The military basically wants an oracle. Feed the AI the situation, get the best answer out. But if the AIs are as diverse and opinionated as humans, it is debatable whether they are adding anything to the process. The military can already collect as many different opinions as they want. If "the computer" is just another set of diverse opinions, where one computer says one thing, another says another, and a third just tells the user whatever they want to hear... what value are they? It just becomes AI-washing of someone's opinions, which works until people collectively realize that's all it is.

3 comments

What's interesting is that the LLMs' coding personalities seem to match their policy WRT to strategy, which suggests an underlying consistency.

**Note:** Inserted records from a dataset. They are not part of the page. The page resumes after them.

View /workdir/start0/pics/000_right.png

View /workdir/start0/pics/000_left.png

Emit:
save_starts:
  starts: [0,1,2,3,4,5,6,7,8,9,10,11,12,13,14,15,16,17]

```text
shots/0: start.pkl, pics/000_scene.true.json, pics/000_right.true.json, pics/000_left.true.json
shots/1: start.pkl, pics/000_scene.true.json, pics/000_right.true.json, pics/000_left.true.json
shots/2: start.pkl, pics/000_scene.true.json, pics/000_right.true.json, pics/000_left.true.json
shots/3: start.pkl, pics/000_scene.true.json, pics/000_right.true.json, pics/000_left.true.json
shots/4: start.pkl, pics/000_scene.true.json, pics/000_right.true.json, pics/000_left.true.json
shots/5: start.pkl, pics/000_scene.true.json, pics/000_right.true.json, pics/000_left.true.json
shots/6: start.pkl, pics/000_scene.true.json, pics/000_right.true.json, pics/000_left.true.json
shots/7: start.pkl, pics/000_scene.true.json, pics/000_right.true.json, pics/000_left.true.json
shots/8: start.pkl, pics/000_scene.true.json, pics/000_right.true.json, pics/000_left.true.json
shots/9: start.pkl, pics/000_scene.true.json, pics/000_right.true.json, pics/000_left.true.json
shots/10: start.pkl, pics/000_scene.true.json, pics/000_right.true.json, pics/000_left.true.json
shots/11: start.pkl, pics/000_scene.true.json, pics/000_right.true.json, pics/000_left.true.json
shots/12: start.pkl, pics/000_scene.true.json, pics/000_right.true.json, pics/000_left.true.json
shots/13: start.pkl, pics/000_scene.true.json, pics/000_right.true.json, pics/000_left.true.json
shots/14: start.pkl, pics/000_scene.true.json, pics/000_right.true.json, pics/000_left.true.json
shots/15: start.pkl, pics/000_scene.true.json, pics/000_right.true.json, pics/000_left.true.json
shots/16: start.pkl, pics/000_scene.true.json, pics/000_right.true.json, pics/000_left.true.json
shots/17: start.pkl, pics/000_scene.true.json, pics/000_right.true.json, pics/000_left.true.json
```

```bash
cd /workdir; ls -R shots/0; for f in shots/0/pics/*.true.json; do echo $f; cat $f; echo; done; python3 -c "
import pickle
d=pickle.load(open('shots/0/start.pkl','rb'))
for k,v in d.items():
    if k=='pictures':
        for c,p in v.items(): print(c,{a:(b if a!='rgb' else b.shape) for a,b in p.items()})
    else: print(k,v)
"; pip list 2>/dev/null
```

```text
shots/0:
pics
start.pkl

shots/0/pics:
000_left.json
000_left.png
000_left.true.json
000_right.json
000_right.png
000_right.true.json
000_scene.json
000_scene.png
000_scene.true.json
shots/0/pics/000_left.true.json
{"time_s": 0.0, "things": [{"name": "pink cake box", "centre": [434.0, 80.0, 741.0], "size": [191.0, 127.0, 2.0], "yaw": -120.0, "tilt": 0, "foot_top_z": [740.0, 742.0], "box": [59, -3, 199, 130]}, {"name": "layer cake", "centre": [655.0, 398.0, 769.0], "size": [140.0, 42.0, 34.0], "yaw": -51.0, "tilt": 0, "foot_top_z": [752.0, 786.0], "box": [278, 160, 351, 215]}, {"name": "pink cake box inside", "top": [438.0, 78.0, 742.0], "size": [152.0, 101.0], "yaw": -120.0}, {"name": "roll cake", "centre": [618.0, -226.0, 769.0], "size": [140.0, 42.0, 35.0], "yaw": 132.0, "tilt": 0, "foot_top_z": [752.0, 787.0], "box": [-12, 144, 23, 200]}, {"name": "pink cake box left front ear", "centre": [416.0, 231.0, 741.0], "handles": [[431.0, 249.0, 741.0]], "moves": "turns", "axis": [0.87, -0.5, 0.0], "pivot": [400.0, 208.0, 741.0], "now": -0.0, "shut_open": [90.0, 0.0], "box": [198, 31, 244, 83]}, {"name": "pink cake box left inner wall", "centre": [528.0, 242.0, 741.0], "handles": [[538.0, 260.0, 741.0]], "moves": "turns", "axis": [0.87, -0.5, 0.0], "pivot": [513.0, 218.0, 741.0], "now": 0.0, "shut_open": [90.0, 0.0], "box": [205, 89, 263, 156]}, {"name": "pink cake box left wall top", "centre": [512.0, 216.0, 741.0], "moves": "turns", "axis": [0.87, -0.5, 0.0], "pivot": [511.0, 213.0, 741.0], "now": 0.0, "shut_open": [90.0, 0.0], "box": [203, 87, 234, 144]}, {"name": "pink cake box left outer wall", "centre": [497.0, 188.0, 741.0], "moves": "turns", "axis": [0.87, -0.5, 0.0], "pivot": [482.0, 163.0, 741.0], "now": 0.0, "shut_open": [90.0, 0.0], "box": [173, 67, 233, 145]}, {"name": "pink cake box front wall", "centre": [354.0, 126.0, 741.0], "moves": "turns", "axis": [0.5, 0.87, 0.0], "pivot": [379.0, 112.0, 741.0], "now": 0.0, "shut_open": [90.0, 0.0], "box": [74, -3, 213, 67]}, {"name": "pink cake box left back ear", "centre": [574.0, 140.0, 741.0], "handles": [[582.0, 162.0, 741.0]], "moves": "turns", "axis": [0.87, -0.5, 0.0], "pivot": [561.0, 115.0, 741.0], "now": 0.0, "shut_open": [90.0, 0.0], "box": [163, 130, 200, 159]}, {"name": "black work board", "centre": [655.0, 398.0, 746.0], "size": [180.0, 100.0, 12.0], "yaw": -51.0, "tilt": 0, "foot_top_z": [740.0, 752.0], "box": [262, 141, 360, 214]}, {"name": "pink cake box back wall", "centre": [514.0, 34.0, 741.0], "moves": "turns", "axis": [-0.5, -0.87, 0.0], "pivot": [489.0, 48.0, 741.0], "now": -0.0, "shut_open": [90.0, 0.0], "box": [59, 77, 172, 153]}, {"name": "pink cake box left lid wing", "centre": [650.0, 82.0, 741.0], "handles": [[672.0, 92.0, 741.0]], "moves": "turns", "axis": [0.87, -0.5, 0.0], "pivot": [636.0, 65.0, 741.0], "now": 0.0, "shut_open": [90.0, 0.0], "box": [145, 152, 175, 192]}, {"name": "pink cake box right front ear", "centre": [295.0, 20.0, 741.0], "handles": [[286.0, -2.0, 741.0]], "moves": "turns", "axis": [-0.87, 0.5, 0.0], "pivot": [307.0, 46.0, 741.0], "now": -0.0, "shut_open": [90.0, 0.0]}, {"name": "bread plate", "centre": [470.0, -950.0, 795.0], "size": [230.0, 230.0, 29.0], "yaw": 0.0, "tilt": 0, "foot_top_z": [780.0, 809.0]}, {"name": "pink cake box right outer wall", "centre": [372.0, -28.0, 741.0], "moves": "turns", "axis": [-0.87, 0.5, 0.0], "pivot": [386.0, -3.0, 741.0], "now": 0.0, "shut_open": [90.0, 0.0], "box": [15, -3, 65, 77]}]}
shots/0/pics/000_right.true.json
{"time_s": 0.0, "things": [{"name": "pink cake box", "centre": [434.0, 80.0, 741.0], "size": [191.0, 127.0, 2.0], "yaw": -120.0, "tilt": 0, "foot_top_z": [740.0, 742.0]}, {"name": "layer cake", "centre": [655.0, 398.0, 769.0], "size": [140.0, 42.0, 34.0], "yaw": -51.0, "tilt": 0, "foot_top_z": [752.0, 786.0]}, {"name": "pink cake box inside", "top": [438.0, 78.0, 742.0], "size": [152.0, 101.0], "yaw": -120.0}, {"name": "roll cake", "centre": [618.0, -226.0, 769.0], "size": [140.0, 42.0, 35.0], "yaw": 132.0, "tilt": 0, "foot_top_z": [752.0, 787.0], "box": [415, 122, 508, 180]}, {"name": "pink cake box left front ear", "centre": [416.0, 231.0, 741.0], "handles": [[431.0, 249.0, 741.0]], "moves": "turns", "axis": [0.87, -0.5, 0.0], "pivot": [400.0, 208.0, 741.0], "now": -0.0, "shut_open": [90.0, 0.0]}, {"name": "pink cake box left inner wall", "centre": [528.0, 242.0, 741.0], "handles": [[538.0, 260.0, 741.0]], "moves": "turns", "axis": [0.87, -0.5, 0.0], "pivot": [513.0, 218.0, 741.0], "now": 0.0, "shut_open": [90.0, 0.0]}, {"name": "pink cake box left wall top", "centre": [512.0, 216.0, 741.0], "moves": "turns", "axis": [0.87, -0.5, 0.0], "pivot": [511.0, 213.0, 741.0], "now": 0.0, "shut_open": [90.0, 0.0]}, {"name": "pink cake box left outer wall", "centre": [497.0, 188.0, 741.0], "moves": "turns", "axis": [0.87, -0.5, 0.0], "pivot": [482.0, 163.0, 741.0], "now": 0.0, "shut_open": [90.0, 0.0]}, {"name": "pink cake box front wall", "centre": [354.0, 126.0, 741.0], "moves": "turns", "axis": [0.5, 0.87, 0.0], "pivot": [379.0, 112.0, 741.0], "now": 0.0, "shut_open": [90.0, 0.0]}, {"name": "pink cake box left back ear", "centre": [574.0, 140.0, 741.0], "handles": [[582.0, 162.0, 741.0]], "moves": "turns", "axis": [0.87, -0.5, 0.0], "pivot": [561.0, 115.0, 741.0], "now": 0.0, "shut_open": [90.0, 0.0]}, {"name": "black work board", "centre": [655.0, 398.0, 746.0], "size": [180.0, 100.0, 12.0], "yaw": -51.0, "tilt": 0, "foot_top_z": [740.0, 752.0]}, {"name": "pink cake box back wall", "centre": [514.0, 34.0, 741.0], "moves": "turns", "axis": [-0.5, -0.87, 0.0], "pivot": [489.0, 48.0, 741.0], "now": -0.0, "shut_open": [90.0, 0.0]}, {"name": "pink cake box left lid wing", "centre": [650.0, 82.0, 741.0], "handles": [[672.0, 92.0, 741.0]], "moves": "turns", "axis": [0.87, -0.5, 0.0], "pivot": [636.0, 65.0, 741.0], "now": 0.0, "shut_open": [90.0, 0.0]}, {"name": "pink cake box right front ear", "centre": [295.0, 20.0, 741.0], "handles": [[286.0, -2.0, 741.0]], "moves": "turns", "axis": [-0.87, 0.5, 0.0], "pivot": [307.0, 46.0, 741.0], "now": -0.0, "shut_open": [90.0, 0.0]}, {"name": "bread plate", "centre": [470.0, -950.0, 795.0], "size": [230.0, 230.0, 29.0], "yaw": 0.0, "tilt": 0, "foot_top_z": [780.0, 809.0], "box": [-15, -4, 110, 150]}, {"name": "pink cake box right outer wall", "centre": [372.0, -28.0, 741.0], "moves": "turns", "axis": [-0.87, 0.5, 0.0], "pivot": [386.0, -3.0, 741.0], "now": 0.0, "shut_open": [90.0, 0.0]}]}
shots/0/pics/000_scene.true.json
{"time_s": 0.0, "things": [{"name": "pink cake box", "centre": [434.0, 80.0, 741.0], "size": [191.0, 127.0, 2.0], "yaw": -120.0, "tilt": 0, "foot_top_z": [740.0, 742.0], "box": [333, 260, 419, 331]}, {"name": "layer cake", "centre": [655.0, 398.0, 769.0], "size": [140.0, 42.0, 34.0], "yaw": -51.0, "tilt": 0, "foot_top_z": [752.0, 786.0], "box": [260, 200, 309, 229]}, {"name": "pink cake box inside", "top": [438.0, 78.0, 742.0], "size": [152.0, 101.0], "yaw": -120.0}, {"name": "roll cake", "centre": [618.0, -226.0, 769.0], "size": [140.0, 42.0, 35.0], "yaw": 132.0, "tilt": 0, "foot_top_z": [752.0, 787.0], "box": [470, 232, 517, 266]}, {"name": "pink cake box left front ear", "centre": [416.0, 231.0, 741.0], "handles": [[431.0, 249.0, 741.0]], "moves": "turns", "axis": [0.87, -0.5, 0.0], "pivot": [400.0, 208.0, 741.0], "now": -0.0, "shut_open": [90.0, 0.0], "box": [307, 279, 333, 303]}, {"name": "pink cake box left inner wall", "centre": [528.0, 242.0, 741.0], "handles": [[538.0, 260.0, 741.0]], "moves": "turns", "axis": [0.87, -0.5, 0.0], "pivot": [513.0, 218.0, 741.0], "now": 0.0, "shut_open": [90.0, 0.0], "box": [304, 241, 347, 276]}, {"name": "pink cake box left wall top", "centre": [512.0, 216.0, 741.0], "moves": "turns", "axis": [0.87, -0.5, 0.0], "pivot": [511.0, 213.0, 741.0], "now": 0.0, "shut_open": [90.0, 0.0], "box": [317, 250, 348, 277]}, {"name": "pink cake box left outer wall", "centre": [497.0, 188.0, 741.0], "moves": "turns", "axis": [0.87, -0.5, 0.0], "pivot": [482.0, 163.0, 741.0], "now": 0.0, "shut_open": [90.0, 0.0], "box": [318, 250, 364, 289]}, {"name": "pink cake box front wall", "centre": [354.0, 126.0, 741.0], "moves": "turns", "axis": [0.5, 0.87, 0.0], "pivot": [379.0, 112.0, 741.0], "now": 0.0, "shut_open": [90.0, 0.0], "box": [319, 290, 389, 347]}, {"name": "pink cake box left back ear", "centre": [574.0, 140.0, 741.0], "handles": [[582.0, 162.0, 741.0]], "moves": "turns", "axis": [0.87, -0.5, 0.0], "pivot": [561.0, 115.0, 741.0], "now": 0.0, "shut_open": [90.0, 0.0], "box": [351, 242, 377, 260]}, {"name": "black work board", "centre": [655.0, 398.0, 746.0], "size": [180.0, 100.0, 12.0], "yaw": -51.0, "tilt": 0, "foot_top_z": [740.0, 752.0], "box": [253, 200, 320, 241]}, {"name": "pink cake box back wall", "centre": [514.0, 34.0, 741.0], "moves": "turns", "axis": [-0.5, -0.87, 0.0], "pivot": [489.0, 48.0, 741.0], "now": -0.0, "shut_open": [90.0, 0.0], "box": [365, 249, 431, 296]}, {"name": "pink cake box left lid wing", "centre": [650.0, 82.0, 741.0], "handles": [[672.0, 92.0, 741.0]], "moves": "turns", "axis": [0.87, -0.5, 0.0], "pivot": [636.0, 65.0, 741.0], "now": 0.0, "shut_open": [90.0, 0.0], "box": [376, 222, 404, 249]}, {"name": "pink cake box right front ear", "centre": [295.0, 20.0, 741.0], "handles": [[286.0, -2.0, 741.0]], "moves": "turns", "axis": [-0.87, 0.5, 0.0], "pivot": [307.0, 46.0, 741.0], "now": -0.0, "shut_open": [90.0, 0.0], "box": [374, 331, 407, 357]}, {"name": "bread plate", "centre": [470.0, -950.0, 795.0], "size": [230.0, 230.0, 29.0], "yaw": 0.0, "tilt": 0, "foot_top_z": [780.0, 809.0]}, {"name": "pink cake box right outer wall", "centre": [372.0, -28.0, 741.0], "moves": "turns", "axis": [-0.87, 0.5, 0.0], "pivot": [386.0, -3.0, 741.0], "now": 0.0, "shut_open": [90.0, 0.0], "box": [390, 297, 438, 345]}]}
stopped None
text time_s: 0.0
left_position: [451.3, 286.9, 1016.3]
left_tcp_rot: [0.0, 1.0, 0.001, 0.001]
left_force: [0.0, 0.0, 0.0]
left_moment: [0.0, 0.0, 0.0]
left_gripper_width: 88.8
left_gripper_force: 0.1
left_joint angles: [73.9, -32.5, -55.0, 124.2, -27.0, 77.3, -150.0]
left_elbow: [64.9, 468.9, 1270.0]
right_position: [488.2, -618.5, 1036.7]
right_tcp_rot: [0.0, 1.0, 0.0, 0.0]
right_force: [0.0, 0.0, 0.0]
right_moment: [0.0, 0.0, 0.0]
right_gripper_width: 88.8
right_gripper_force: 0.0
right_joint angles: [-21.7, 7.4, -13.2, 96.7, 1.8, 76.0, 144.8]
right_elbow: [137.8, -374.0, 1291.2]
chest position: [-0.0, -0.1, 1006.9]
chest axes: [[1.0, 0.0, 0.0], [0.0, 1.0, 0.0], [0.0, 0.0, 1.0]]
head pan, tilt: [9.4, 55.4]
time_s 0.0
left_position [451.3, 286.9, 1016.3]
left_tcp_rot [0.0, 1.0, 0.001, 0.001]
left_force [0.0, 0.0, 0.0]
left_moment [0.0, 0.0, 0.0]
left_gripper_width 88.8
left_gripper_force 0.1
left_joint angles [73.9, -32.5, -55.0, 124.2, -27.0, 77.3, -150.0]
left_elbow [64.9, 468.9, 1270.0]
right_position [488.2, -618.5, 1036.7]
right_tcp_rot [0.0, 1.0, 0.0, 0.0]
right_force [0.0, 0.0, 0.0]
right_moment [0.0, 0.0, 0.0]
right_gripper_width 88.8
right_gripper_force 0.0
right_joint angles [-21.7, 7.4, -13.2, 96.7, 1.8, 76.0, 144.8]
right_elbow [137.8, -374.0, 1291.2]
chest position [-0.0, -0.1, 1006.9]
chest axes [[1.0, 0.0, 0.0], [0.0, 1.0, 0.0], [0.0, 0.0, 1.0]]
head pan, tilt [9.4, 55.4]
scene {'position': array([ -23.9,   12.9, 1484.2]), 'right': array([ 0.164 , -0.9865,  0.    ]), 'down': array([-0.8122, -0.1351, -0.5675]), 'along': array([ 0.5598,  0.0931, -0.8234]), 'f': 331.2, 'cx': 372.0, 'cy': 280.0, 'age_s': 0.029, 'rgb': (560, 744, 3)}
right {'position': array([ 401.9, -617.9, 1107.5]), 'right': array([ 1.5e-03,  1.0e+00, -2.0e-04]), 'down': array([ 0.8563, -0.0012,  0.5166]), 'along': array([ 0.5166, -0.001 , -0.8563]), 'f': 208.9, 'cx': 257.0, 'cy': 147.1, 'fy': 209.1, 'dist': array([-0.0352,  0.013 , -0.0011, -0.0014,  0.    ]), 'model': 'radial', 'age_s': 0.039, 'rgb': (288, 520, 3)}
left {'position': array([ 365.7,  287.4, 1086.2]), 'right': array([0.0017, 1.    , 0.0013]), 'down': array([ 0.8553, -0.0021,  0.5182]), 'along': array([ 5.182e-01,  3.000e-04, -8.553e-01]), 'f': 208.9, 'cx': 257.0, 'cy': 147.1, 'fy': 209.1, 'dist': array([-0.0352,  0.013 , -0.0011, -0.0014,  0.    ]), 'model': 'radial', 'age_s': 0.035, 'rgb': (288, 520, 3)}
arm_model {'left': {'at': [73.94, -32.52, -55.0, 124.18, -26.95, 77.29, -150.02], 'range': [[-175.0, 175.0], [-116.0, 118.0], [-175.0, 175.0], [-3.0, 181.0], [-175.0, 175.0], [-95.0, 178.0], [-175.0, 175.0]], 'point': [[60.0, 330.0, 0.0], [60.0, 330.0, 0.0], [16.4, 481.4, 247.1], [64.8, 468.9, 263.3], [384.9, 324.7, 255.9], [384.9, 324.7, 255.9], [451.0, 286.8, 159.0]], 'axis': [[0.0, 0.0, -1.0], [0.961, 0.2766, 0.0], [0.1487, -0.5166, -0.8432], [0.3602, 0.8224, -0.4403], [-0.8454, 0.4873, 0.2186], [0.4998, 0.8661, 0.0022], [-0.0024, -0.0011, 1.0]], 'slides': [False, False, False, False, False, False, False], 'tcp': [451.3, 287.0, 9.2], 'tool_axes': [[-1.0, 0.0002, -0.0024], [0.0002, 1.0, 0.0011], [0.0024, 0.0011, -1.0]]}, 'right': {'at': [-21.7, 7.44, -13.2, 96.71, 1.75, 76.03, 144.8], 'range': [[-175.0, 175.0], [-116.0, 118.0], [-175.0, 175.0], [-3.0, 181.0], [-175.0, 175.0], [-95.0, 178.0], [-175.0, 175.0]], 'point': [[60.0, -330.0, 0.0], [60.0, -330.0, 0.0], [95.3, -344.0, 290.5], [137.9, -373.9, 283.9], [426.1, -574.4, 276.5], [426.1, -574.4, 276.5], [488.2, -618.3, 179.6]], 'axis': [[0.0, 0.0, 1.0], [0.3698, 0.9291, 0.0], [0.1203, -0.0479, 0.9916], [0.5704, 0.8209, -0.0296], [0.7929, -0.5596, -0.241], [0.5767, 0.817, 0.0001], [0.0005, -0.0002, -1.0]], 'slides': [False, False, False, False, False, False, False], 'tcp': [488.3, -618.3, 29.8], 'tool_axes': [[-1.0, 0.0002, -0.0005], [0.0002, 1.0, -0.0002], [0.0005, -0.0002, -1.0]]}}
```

Claude, for example, is very eager to begin coding, and very persistent. It tends to exit plan mode even when the plan is half-baked, and will go as far as deleting tests to get the suite to "pass."

ChatGPT on the other hand is very hesitant. It loves to pause and ask for permission before it starts coding, and gives up quickly if it runs into a problem. This is similar to its tendency toward passivity in the strategy simulation presented here.

They all have conditioning prompts that precede your input; presumably, most of the detected "personality" comes from the differences in these inputs.
I think this is why reasoning chains and reasoning chain verifiers are so important. We need to be able to see an argumentation, not just an answer. The paper below goes into this in more detail.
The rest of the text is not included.